La volontà di Tremonti
Questo è il motivo per il quale, con tutta probabilità, è così spinta la nomina di Grilli da parte di Tremonti. Un governatore che avesse una posizione più neutrale potrebbe agire in piena autonomia: come è noto, ad esempio, molte volte Draghi si è contrapposto in maniera anche abbastanza palese a Tremonti. Grilli è più portato proprio perché è un suo diretto interlocutore, perché potrebbe rappresentare una sponda politico-economica all’interno della Banca centrale europea. Insomma, alla base della scelta e delle preferenze non vi è il fatto che un candidato sia migliore dell’altro e nemmeno un mero calcolo di peso specifico all’interno del governo. Berlusconi, da parte sua, sostenendo la “continuità” con Draghi non vuole inimicarsi anche i vertici di Bankitalia, oltre a non voler concedere un ulteriore tassello a Tremonti con le sue rigidità.
Perché è così importante la nomina
Resta il fatto che la nomina del governatore di Bankitalia è un appuntamento determinante. Per varie ragioni: perché si va a indicare un soggetto fondamentale nel quadro interno, in quanto dentro la Bce concorre con gli altri governatori a determinare le scelte di politica economica dell’Europa. Perché questa volta ci sarà un trait d’union con il futuro dirigente della Bce, considerato che c’è Draghi al vertice: e anche se non si fanno di sicuro giochi di nazionalismo a questo livello, è chiaro che ci potrebbe essere un filo diretto. Occorre ricordare, infatti, che la Bce è un vero centro di potere data la rilevanza che ha assunto – come testimoniano le ultime vicende – l’economia sulla politica: ragion per cui un’intesa forte è tutta nell’interesse dell’Italia.

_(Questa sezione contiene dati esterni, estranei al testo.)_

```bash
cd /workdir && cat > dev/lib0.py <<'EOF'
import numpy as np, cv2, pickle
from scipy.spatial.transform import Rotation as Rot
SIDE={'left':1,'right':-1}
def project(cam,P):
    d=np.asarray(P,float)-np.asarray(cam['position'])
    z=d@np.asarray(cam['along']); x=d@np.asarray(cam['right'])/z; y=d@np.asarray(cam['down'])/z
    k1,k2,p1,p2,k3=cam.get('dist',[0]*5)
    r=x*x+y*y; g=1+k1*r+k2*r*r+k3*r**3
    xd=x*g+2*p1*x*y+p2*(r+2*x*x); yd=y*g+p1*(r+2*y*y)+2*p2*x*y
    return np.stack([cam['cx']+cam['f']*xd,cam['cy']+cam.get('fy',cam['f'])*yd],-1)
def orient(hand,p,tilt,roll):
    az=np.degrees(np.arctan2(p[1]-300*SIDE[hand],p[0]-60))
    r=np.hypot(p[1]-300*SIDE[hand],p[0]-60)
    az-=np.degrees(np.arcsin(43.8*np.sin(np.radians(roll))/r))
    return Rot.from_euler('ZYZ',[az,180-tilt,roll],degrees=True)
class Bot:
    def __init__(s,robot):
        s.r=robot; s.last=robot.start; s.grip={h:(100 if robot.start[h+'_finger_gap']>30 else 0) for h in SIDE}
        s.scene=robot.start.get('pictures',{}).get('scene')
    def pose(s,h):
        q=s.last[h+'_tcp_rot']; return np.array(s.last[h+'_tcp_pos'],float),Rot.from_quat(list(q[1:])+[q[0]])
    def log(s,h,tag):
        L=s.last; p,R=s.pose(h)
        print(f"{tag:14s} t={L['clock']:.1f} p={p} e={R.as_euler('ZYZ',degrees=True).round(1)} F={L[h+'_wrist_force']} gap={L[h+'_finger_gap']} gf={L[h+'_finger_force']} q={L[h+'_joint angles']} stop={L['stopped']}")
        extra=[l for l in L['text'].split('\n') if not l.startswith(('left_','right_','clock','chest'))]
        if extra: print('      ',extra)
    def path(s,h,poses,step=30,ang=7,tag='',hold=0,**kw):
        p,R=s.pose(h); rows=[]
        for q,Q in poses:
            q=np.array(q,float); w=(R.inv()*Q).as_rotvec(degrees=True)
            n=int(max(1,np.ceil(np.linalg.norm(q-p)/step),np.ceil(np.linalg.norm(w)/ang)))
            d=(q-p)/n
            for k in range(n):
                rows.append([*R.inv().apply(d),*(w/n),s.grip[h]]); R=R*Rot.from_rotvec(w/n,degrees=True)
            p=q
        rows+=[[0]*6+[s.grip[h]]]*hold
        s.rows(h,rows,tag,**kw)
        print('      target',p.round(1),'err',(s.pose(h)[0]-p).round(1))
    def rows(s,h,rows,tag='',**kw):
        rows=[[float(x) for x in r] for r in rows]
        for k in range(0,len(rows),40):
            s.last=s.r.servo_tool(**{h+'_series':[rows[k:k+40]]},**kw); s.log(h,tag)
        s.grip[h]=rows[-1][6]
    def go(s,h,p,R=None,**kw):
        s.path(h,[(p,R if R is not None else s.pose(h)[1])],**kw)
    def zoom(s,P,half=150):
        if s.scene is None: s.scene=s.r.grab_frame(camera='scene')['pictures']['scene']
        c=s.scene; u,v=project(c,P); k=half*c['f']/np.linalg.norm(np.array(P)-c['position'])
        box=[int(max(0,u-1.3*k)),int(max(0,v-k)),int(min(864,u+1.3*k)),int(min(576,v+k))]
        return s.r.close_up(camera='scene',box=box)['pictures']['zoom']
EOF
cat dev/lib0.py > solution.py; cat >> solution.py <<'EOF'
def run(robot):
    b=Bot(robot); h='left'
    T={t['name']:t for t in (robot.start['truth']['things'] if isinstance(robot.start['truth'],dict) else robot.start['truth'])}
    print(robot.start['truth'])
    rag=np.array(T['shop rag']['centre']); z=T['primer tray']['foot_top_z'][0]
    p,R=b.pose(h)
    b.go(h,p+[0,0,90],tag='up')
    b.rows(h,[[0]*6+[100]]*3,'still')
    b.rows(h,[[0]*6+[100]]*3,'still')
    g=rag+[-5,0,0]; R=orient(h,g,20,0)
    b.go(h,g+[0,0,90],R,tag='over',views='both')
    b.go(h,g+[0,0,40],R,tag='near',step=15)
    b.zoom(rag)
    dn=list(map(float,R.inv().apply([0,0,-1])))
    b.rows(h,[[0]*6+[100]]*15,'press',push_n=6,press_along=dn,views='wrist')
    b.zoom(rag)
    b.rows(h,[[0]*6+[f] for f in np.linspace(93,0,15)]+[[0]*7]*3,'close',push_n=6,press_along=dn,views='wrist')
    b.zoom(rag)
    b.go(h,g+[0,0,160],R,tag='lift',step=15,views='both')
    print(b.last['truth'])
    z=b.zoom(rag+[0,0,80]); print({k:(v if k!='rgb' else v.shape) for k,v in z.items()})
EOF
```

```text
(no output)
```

Rispetto alla crisi economica?
Il ritardo nella nomina del successore di Draghi, quindi, soprattutto sotto un attacco speculativo, è grave. Oltretutto perché l’immagine che viene rimbalzata, con questo tiro alla fune Berlusconi-Tremonti, testimonia un’indecisione di fondo che non può che nuocere all’immagine del paese. Non fosse altro perché questa querelle non viene abbinata a quali elementi di giudizio ritenuti rilevanti: anche perché, come è stato ampiamente descritto dagli analisti, da un punto di vista tecnico, tra Saccomanni e Grilli non ci sono grosse diversità. Tutti e due hanno un curriculum di grosso rilievo con un passato sia all’interno delle istituzioni nazionali, sia all’interno di centri di eccellenza all’estero.
E se avviene una nomina “esterna”?
Da giorni circolano altri nomi, oltre a quelli dei due candidati più forti (Siniscalco, Bini Smaghi). Nel caso Berlusconi dovesse decidere alla fine per un outsider – al netto di tutte le criticità che abbiamo riportato – sostanzialmente non cambierebbe nulla. Perché già con Draghi si è avuto un “esterno” alla guida di Bankitalia, con la sola differenza però che l’ultimo governatore doveva recuperare l’immagine compromessa dalla vicenda Fazio. Adesso occorre dare una risposta in termini di credibilità e di senso delle istituzioni all’Europa.